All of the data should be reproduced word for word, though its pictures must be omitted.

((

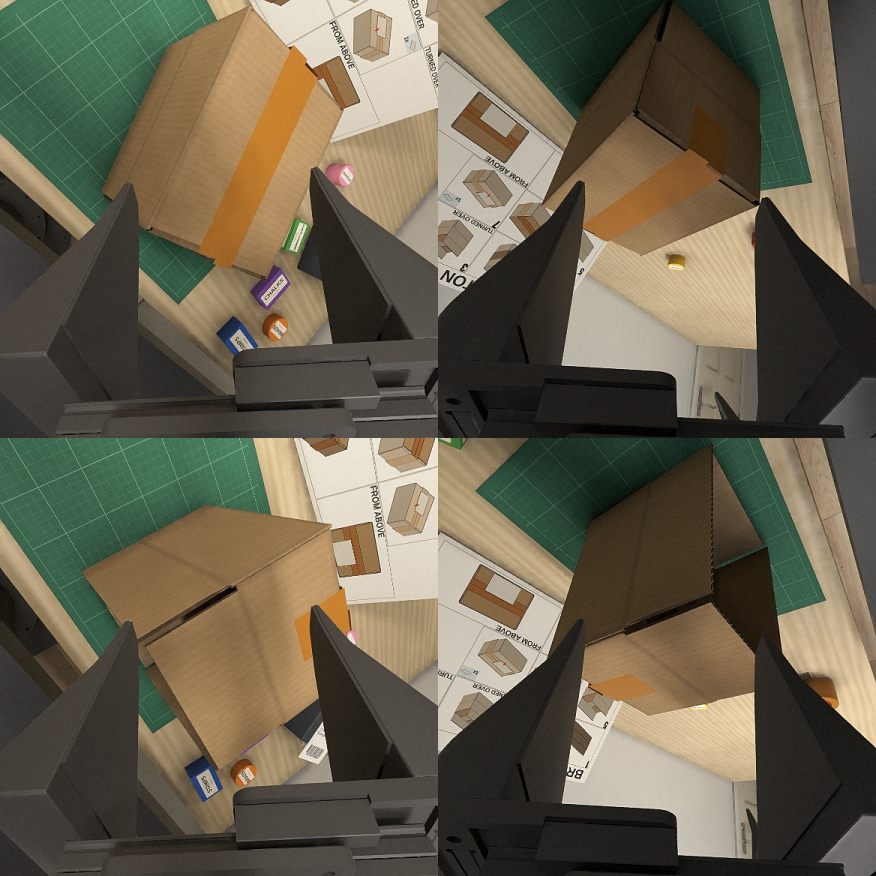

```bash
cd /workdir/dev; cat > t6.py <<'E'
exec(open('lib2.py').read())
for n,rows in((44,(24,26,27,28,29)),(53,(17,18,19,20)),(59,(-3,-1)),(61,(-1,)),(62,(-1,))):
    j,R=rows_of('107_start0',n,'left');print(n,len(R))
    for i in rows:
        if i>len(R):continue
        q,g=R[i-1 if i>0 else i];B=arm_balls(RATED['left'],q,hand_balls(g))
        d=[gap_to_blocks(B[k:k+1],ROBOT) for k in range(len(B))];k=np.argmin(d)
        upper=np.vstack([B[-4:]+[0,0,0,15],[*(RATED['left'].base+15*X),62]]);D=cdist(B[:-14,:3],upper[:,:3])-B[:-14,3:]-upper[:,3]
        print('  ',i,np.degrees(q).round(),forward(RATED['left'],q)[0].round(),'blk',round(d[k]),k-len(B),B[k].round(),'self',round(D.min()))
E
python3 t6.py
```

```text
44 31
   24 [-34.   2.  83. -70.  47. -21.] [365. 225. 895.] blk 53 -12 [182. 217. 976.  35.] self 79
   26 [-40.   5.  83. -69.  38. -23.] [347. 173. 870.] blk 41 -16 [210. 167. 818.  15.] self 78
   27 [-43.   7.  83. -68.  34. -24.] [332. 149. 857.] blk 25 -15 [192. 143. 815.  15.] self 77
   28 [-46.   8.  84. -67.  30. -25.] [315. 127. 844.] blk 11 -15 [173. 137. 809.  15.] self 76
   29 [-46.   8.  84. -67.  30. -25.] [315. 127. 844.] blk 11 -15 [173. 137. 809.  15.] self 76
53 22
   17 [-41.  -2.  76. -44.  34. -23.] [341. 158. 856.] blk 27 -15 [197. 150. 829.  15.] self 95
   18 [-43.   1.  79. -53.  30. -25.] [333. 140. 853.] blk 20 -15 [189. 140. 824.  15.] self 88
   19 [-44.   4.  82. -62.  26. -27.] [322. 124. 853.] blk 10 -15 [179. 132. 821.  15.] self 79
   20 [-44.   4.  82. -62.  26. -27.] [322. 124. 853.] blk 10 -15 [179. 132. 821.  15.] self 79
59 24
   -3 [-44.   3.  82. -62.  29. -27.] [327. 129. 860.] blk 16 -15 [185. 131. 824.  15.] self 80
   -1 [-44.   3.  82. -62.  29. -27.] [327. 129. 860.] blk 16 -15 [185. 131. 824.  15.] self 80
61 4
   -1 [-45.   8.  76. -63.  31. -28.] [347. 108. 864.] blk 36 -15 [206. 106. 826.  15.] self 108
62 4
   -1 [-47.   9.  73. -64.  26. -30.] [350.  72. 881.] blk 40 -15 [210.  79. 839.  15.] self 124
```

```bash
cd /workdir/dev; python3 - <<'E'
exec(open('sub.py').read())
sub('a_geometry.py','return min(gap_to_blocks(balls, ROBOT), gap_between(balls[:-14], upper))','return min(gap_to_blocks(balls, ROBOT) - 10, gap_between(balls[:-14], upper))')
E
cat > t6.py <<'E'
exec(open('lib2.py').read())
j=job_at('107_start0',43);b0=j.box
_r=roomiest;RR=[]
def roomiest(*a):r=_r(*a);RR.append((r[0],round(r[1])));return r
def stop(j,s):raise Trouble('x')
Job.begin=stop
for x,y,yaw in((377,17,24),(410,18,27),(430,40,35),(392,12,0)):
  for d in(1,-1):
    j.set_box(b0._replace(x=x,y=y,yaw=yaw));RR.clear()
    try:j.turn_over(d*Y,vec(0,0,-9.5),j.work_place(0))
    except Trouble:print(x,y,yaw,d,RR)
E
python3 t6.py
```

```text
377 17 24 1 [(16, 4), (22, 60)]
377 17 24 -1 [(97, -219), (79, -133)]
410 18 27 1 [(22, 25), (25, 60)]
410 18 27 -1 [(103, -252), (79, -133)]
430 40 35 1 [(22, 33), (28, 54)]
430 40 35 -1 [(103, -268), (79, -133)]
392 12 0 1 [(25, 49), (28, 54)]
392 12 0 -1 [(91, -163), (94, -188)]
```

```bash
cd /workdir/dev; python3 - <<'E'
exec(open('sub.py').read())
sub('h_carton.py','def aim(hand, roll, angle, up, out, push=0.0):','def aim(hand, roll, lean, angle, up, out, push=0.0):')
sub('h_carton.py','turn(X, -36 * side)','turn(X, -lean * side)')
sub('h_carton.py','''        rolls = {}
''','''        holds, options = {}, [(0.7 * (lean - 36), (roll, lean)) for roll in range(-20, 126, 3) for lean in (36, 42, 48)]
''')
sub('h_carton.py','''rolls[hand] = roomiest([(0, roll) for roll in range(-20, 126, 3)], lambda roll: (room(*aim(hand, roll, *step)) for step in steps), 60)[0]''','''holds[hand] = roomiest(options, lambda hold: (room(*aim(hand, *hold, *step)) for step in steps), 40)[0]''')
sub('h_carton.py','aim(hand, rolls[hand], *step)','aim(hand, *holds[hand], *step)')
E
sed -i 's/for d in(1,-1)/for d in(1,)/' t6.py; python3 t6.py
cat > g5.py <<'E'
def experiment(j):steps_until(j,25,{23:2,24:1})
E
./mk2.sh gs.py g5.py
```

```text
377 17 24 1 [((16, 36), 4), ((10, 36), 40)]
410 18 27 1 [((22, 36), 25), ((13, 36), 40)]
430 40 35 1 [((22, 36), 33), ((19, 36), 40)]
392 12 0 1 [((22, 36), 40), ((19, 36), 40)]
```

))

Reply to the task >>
```bash
cd /workdir/dev; cat > t6.py <<'E'
exec(open('lib2.py').read())
for n,rows in((44,(24,26,27,28,29)),(53,(17,18,19,20)),(59,(-3,-1)),(61,(-1,)),(62,(-1,))):
    j,R=rows_of('107_start0',n,'left');print(n,len(R))
    for i in rows:
        if i>len(R):continue
        q,g=R[i-1 if i>0 else i];B=arm_balls(RATED['left'],q,hand_balls(g))
        d=[gap_to_blocks(B[k:k+1],ROBOT) for k in range(len(B))];k=np.argmin(d)
        upper=np.vstack([B[-4:]+[0,0,0,15],[*(RATED['left'].base+15*X),62]]);D=cdist(B[:-14,:3],upper[:,:3])-B[:-14,3:]-upper[:,3]
        print('  ',i,np.degrees(q).round(),forward(RATED['left'],q)[0].round(),'blk',round(d[k]),k-len(B),B[k].round(),'self',round(D.min()))
E
python3 t6.py
```

```text
44 31
   24 [-34.   2.  83. -70.  47. -21.] [365. 225. 895.] blk 53 -12 [182. 217. 976.  35.] self 79
   26 [-40.   5.  83. -69.  38. -23.] [347. 173. 870.] blk 41 -16 [210. 167. 818.  15.] self 78
   27 [-43.   7.  83. -68.  34. -24.] [332. 149. 857.] blk 25 -15 [192. 143. 815.  15.] self 77
   28 [-46.   8.  84. -67.  30. -25.] [315. 127. 844.] blk 11 -15 [173. 137. 809.  15.] self 76
   29 [-46.   8.  84. -67.  30. -25.] [315. 127. 844.] blk 11 -15 [173. 137. 809.  15.] self 76
53 22
   17 [-41.  -2.  76. -44.  34. -23.] [341. 158. 856.] blk 27 -15 [197. 150. 829.  15.] self 95
   18 [-43.   1.  79. -53.  30. -25.] [333. 140. 853.] blk 20 -15 [189. 140. 824.  15.] self 88
   19 [-44.   4.  82. -62.  26. -27.] [322. 124. 853.] blk 10 -15 [179. 132. 821.  15.] self 79
   20 [-44.   4.  82. -62.  26. -27.] [322. 124. 853.] blk 10 -15 [179. 132. 821.  15.] self 79
59 24
   -3 [-44.   3.  82. -62.  29. -27.] [327. 129. 860.] blk 16 -15 [185. 131. 824.  15.] self 80
   -1 [-44.   3.  82. -62.  29. -27.] [327. 129. 860.] blk 16 -15 [185. 131. 824.  15.] self 80
61 4
   -1 [-45.   8.  76. -63.  31. -28.] [347. 108. 864.] blk 36 -15 [206. 106. 826.  15.] self 108
62 4
   -1 [-47.   9.  73. -64.  26. -30.] [350.  72. 881.] blk 40 -15 [210.  79. 839.  15.] self 124
```

```bash
cd /workdir/dev; python3 - <<'E'
exec(open('sub.py').read())
sub('a_geometry.py','return min(gap_to_blocks(balls, ROBOT), gap_between(balls[:-14], upper))','return min(gap_to_blocks(balls, ROBOT) - 10, gap_between(balls[:-14], upper))')
E
cat > t6.py <<'E'
exec(open('lib2.py').read())
j=job_at('107_start0',43);b0=j.box
_r=roomiest;RR=[]
def roomiest(*a):r=_r(*a);RR.append((r[0],round(r[1])));return r
def stop(j,s):raise Trouble('x')
Job.begin=stop
for x,y,yaw in((377,17,24),(410,18,27),(430,40,35),(392,12,0)):
  for d in(1,-1):
    j.set_box(b0._replace(x=x,y=y,yaw=yaw));RR.clear()
    try:j.turn_over(d*Y,vec(0,0,-9.5),j.work_place(0))
    except Trouble:print(x,y,yaw,d,RR)
E
python3 t6.py
```

```text
377 17 24 1 [(16, 4), (22, 60)]
377 17 24 -1 [(97, -219), (79, -133)]
410 18 27 1 [(22, 25), (25, 60)]
410 18 27 -1 [(103, -252), (79, -133)]
430 40 35 1 [(22, 33), (28, 54)]
430 40 35 -1 [(103, -268), (79, -133)]
392 12 0 1 [(25, 49), (28, 54)]
392 12 0 -1 [(91, -163), (94, -188)]
```

```bash
cd /workdir/dev; python3 - <<'E'
exec(open('sub.py').read())
sub('h_carton.py','def aim(hand, roll, angle, up, out, push=0.0):','def aim(hand, roll, lean, angle, up, out, push=0.0):')
sub('h_carton.py','turn(X, -36 * side)','turn(X, -lean * side)')
sub('h_carton.py','''        rolls = {}
''','''        holds, options = {}, [(0.7 * (lean - 36), (roll, lean)) for roll in range(-20, 126, 3) for lean in (36, 42, 48)]
''')
sub('h_carton.py','''rolls[hand] = roomiest([(0, roll) for roll in range(-20, 126, 3)], lambda roll: (room(*aim(hand, roll, *step)) for step in steps), 60)[0]''','''holds[hand] = roomiest(options, lambda hold: (room(*aim(hand, *hold, *step)) for step in steps), 40)[0]''')
sub('h_carton.py','aim(hand, rolls[hand], *step)','aim(hand, *holds[hand], *step)')
E
sed -i 's/for d in(1,-1)/for d in(1,)/' t6.py; python3 t6.py
cat > g5.py <<'E'
def experiment(j):steps_until(j,25,{23:2,24:1})
E
./mk2.sh gs.py g5.py
```

```text
377 17 24 1 [((16, 36), 4), ((10, 36), 40)]
410 18 27 1 [((22, 36), 25), ((13, 36), 40)]
430 40 35 1 [((22, 36), 33), ((19, 36), 40)]
392 12 0 1 [((22, 36), 40), ((19, 36), 40)]
```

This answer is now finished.